Lyapunov-Based Deep Residual Neural Network (ResNet) Adaptive Control
Omkar Sudhir Patil, Duc M. Le, Emily J. Griffis, Warren E. Dixon
TL;DR
The paper tackles real-time adaptive control for uncertain nonlinear systems by extending Lyapunov-based weight adaptation to deep residual networks (ResNets). It introduces a recursive, Taylor-series-approximation framework to derive per-layer weight updates and proves asymptotic tracking via a nonsmooth Lyapunov analysis, with a control law that combines a ResNet feedforward, a sliding term, and a tracking term. The key contributions include the first Lyapunov-derived adaptation laws for an arbitrary-depth ResNet in adaptive control, a rigorous stability guarantee, and a 64% performance improvement over a fully-connected DNN-based controller demonstrated through extensive Monte Carlo simulations.

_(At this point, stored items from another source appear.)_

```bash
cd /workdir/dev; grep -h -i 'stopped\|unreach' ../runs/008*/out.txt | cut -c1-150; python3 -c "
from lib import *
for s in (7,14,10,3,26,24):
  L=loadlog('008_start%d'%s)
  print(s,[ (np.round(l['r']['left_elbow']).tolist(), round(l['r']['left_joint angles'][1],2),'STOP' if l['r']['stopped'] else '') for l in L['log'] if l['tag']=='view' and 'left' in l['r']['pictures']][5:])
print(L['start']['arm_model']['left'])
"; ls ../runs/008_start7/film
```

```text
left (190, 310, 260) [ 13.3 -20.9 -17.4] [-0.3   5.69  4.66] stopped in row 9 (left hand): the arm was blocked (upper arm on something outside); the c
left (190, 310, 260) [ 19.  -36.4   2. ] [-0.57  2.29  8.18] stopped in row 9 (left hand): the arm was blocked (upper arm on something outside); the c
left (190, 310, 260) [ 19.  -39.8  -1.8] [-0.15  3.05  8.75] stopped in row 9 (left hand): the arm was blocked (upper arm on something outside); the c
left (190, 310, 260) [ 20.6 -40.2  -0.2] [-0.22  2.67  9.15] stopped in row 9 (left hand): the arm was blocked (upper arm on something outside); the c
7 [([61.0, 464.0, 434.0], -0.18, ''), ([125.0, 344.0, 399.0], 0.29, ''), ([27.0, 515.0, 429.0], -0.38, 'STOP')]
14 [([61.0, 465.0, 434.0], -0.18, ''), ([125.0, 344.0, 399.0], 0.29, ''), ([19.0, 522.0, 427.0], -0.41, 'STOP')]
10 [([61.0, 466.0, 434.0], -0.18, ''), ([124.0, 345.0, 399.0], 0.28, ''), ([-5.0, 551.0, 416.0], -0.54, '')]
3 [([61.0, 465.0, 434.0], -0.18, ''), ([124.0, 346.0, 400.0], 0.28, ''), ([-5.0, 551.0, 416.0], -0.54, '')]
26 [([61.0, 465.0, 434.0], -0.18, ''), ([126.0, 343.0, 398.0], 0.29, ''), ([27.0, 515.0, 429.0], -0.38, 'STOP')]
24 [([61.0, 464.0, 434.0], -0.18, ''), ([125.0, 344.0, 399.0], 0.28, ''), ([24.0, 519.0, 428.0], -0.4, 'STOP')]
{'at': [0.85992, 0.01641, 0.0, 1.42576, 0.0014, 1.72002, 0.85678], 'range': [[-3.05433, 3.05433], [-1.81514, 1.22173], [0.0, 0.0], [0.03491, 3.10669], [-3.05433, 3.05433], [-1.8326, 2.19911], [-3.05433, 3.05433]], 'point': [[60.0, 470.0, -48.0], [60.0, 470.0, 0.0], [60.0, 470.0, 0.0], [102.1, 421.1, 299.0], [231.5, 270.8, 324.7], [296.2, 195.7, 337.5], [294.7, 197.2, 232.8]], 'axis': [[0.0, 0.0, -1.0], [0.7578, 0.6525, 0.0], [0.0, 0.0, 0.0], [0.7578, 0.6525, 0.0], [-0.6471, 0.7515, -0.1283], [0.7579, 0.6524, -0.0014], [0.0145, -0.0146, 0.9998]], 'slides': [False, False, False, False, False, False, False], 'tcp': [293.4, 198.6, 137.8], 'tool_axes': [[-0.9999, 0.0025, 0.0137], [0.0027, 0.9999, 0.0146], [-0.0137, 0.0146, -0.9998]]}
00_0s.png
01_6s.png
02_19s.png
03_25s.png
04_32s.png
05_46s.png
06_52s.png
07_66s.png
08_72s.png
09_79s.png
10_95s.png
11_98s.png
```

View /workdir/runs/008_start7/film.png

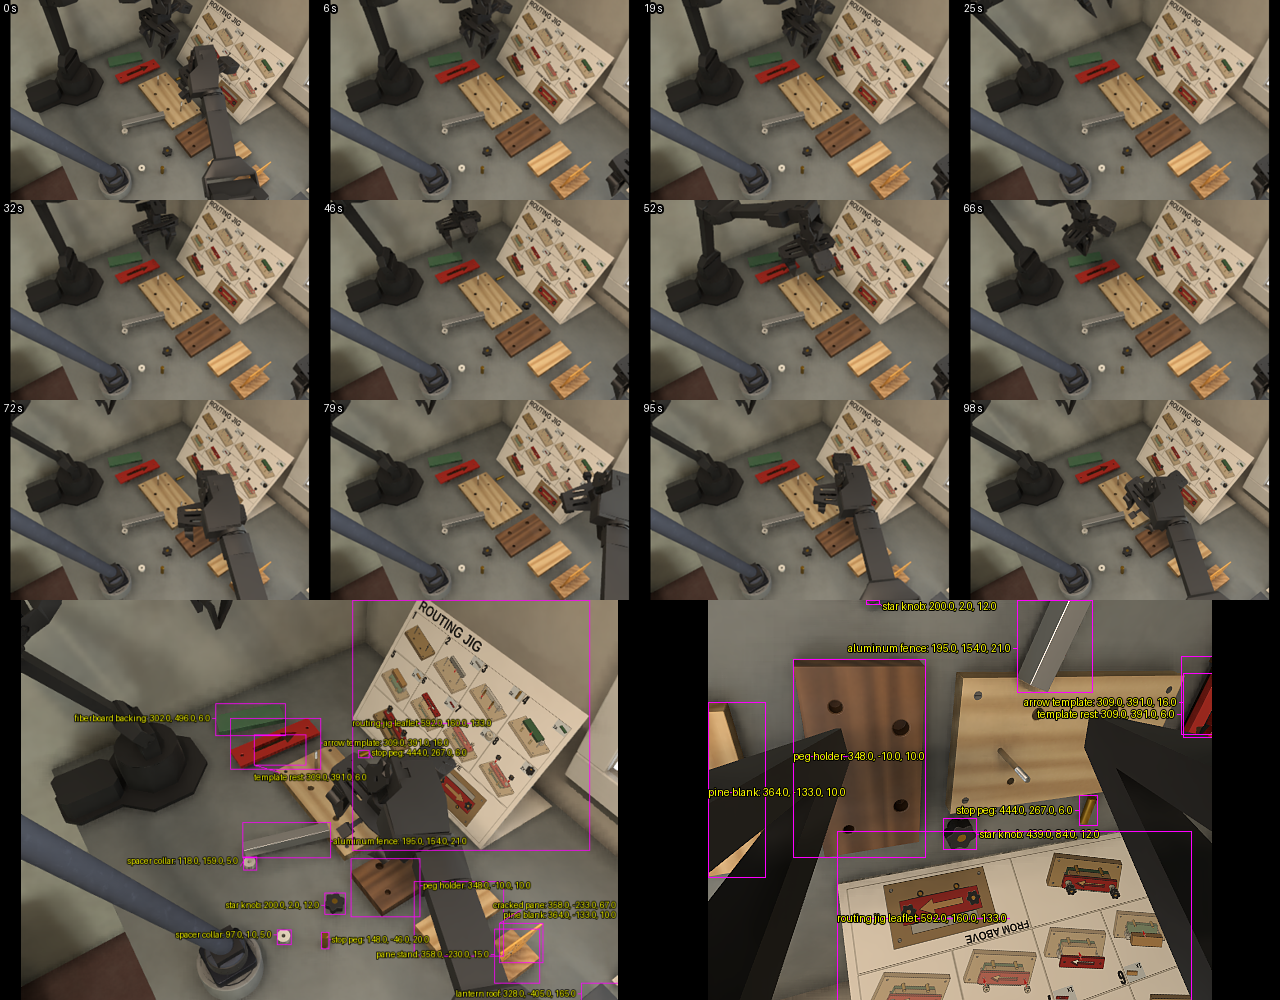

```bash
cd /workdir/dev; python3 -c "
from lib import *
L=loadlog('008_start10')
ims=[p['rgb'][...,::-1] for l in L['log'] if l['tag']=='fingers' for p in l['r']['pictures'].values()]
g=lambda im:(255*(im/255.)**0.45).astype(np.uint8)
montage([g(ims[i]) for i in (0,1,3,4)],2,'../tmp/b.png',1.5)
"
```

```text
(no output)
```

The work shows that shortcut connections in ResNets mitigate vanishing gradients, enabling faster, more reliable online adaptation and improved function approximation, with potential extensions to LSTM-enhanced architectures and composite adaptive strategies.
Abstract
Deep Neural Network (DNN)-based controllers have emerged as a tool to compensate for unstructured uncertainties in nonlinear dynamical systems. A recent breakthrough in the adaptive control literature provides a Lyapunov-based approach to derive weight adaptation laws for each layer of a fully-connected feedforward DNN-based adaptive controller. However, deriving weight adaptation laws from a Lyapunov-based analysis remains an open problem for deep residual neural networks (ResNets). This paper provides the first result on Lyapunov-derived weight adaptation for a ResNet-based adaptive controller. A nonsmooth Lyapunov-based analysis is provided to guarantee asymptotic tracking error convergence. Comparative Monte Carlo simulations are provided to demonstrate the performance of the developed ResNet-based adaptive controller. The ResNet-based adaptive controller shows a 64% improvement in the tracking and function approximation performance, in comparison to a fully-connected DNN-based adaptive controller.